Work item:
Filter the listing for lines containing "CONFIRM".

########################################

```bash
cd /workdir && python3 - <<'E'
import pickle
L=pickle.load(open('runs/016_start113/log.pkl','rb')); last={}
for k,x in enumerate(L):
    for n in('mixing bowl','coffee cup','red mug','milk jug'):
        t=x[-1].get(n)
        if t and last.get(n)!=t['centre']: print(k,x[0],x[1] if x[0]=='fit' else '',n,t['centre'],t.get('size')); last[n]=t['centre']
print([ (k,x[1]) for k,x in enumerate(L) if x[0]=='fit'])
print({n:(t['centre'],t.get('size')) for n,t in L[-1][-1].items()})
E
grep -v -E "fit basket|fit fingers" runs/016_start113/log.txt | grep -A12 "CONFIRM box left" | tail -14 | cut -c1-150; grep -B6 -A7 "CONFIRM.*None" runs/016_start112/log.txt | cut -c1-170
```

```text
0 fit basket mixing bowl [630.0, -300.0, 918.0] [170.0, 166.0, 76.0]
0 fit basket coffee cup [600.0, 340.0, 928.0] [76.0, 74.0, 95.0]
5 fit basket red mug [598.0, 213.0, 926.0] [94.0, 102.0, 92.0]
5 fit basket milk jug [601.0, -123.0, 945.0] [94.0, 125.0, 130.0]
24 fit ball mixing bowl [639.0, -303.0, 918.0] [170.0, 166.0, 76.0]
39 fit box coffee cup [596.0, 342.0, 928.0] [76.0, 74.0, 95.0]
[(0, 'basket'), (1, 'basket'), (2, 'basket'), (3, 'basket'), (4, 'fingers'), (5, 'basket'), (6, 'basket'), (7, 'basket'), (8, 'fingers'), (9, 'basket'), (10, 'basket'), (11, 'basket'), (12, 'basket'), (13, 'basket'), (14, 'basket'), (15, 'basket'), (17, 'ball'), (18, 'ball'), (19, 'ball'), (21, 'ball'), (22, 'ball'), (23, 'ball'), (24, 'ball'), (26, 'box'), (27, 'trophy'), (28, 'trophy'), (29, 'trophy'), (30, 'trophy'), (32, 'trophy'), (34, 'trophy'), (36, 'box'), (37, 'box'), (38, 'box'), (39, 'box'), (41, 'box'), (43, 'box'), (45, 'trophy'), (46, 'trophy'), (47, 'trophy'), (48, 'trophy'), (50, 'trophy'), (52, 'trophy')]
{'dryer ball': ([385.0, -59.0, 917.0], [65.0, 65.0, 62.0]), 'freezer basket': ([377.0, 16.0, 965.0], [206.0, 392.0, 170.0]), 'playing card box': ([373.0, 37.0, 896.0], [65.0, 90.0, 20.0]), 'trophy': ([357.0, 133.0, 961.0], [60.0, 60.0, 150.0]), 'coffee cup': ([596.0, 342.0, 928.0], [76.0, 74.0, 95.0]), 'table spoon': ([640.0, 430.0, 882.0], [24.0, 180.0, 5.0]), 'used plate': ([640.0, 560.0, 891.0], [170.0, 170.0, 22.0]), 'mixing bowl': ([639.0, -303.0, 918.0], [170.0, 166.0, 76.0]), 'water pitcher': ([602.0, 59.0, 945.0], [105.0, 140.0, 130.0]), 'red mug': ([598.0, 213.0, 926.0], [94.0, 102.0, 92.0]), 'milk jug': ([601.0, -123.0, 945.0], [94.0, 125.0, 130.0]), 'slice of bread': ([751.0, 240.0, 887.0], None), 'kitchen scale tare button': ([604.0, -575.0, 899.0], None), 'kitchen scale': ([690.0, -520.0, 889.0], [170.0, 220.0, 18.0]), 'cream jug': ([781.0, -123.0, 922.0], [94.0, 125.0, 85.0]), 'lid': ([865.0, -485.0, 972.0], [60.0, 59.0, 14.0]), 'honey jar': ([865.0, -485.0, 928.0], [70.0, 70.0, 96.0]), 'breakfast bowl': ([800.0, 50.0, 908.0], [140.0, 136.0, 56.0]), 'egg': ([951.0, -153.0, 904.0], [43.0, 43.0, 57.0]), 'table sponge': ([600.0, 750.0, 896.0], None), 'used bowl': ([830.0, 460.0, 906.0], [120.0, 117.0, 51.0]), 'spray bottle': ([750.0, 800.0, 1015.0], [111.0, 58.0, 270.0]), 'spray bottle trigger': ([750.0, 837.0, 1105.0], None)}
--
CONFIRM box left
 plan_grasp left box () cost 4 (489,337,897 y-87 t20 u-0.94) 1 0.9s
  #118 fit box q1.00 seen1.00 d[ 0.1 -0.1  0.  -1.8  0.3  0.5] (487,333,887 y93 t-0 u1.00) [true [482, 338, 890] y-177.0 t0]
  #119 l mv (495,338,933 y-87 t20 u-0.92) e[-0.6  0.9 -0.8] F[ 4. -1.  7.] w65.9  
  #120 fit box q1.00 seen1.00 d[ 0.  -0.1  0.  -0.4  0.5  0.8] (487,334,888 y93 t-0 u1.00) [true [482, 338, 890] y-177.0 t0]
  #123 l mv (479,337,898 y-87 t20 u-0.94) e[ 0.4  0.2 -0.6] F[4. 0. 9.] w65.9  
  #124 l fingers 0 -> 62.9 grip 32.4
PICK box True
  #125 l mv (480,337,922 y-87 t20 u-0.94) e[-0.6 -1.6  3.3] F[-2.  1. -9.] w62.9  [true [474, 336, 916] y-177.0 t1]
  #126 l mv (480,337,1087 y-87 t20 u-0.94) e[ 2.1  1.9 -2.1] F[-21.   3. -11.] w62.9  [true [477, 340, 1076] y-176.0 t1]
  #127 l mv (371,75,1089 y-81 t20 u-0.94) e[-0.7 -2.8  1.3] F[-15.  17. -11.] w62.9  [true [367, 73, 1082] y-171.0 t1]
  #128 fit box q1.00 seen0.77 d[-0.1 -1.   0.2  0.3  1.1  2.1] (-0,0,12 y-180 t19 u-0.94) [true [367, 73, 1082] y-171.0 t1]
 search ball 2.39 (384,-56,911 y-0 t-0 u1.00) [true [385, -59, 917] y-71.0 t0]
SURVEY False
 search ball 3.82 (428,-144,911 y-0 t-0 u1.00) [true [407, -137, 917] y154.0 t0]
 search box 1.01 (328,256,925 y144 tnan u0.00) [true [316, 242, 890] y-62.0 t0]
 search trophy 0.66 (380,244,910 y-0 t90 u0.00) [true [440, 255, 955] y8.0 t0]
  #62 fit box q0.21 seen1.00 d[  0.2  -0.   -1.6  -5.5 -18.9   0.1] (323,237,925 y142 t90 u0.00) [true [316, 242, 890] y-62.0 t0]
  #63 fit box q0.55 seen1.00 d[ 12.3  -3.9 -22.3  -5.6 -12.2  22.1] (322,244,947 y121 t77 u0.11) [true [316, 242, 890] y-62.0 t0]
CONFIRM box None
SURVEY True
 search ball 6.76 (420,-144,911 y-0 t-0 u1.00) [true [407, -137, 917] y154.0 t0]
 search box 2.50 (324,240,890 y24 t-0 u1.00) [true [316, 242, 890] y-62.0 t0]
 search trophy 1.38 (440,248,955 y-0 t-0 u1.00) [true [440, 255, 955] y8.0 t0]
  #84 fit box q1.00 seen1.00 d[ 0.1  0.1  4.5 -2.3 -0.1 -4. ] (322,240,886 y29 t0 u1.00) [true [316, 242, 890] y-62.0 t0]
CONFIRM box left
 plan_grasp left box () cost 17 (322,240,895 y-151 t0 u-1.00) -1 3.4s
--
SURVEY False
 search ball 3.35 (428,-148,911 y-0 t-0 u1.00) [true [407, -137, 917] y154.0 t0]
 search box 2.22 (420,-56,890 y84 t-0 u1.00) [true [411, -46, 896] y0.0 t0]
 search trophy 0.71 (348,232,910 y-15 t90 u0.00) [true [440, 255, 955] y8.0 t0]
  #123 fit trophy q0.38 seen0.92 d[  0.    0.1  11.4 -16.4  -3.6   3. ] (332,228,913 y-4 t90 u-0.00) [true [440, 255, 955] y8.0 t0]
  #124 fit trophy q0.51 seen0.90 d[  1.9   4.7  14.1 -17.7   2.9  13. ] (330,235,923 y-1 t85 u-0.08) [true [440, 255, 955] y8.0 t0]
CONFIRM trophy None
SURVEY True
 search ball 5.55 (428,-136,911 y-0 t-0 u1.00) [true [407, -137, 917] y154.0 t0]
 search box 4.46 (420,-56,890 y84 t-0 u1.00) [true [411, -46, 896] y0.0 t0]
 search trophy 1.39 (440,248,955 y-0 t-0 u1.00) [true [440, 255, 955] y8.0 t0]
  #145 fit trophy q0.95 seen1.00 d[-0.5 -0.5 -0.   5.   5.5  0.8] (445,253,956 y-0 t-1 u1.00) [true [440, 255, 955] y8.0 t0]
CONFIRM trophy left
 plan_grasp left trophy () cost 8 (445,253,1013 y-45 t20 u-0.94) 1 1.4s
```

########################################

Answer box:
grep -v -E "fit basket|fit fingers" runs/016_start113/log.txt | grep -A12 "CONFIRM box left" | tail -14 | cut -c1-150; grep -B6 -A7 "CONFIRM.*None" runs/016_start112/log.txt | cut -c1-170
CONFIRM box left
CONFIRM box None
CONFIRM box left
CONFIRM trophy None
CONFIRM trophy left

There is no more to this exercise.